Teks tersebut tak pernah asli. Begitu juga teks yang ditulis oleh pengarang. Ia hanya
tiruan dari apa yang dilihat dan dirasakan oleh pengarang. Pengarang hanya
menerjemahkan dari apa yang dibacanya, bukan menyalin arti yang sebenarnya.
Dengan kata lain, hidup tak lebih dari meniru buku. Dan buku itu sendiri hanya
merupakan sebuah tisu tanda, dan tiruan yang hilang, yang tertangguhkan maknanya.
Pembaca adalah pembaca yang tengah membaca teks secara utuh, tanpa ada yang
dihilangkan. Kesatuan teks berada pada keasliannya bukan pada tujuan dibalik teks itu
sendiri. Pembaca bukan dirinya yang sebenarnya. Dia adalah orang yang tengah
membaca teks yang entah siapa pengarannya. Seperti yang dinyatakan dalam kutipan di
bawah ini.

“…The reader is the space on which all the quotations that make up a writing are
inscribed without any of them lost; a text’s unity lies on its origin but its destination.
Ketika pengarang dihapuskan, teks menjadi bebas. Menyerahkan teks pada pengarang
hanya akan membatasi kebebasan teks. Karena teks bersifat tidak terikat. Ia hanya
sederetan abjad yang kosong tak berarti apa-apa. Pembacalah yang kelak akan
mengisinya, memenuhi gelas yang masih kosong itu, dengan pengalaman dan
kepentingannya masing-masing.

Ibarat sebuah buku, buanglah sampulnya.
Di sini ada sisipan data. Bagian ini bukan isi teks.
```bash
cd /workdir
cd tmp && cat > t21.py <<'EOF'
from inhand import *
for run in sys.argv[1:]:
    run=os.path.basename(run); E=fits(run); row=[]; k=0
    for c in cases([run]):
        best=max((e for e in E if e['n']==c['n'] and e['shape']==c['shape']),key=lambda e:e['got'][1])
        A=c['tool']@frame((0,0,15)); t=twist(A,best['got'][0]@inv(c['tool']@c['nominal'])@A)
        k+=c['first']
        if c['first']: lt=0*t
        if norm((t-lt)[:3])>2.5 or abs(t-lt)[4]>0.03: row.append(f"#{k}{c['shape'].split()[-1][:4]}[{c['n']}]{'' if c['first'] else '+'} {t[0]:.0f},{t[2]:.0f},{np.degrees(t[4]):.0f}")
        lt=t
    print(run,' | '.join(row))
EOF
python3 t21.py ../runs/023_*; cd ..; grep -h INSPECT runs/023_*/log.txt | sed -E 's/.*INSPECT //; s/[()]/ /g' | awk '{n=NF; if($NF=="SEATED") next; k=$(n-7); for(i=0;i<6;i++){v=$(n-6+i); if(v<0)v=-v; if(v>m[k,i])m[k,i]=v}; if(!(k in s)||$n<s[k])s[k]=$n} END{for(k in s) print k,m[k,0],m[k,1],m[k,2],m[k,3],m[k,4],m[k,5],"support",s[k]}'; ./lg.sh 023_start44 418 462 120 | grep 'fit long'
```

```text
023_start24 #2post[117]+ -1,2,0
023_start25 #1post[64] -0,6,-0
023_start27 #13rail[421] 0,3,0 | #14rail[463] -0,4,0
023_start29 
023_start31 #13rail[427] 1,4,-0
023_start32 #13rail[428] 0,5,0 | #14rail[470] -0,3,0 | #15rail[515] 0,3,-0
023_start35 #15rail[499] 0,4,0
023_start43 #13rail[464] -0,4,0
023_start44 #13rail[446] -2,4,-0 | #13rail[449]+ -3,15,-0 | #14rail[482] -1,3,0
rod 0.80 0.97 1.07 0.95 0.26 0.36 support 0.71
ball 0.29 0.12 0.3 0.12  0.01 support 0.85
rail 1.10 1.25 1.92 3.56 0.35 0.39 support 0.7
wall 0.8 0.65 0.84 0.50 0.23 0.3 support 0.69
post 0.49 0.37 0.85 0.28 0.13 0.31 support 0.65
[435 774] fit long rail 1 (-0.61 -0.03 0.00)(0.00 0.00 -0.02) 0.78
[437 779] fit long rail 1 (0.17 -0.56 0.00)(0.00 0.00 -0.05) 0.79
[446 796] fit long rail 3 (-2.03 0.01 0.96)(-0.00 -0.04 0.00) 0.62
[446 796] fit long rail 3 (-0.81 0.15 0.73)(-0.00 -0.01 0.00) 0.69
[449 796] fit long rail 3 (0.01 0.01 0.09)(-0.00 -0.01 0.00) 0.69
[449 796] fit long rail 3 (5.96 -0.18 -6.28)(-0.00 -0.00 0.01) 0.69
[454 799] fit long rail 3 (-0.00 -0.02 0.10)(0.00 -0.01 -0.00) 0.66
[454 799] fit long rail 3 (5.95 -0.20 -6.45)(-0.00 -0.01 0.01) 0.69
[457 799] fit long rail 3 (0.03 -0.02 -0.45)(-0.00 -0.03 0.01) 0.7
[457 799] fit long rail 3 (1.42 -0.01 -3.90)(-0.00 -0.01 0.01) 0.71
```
Hapus nama pengarangnya. Cukup ambil
isinya, tak usah lagi dipikirkan siapa pengarangnya.

Pandangan ketika author ditemukan maka teks akan berbicara mengahadapi dilema
karena author sendiri sebenarnya juga bagian dari masyarakat, dari obyek yang dikritik.
Pengarang sendiri tidak bebas nilai. Dia bias. Dia tak pernah bisa obyektif. Lalu
bagaimana teksnya akan ditempatkan sebagai sebuah kebenaran tunggal?

Itulah sebabnya mengapa sastra (akan lebih baik bila sekarang menyebutnya tulisan)
menolak untuk memberikan rahasia, makna yang diagung-agungkan, membebaskan dari
apa yang disebut aktivitas antiteologi, gerakan revolusioner yang menolak kebenaran
mutlak, yang pada akhirnya menolak kebenaran Tuhan dan hipotesisnya.

Peristiwa kematian pengarang ini pada sisi lain akan dibarengi dengan kelahiran
pembaca. Pembaca adalah orang yang berhak menerjemahkan teks. Teks bersifat tidak
terikat. Maka akan sangat mungkin terjadi multitafsir antara satu pembaca dengan
pembaca lainnya. Ini tak masalah.
Pembaca dengan segala pengalaman membacanya, sebenarnya diam-diam telah
menyususun strategi unuk mencari kebenaran sesuai yang dikehendakinya. Lalu kenapa
kita masih sering manafikan kehadiran pembaca itu? Maka biarlah teks yang berbicara.
Biarlah pembaca sendiri yang memaknainya, memenuhi gelas yang masih kosong itu.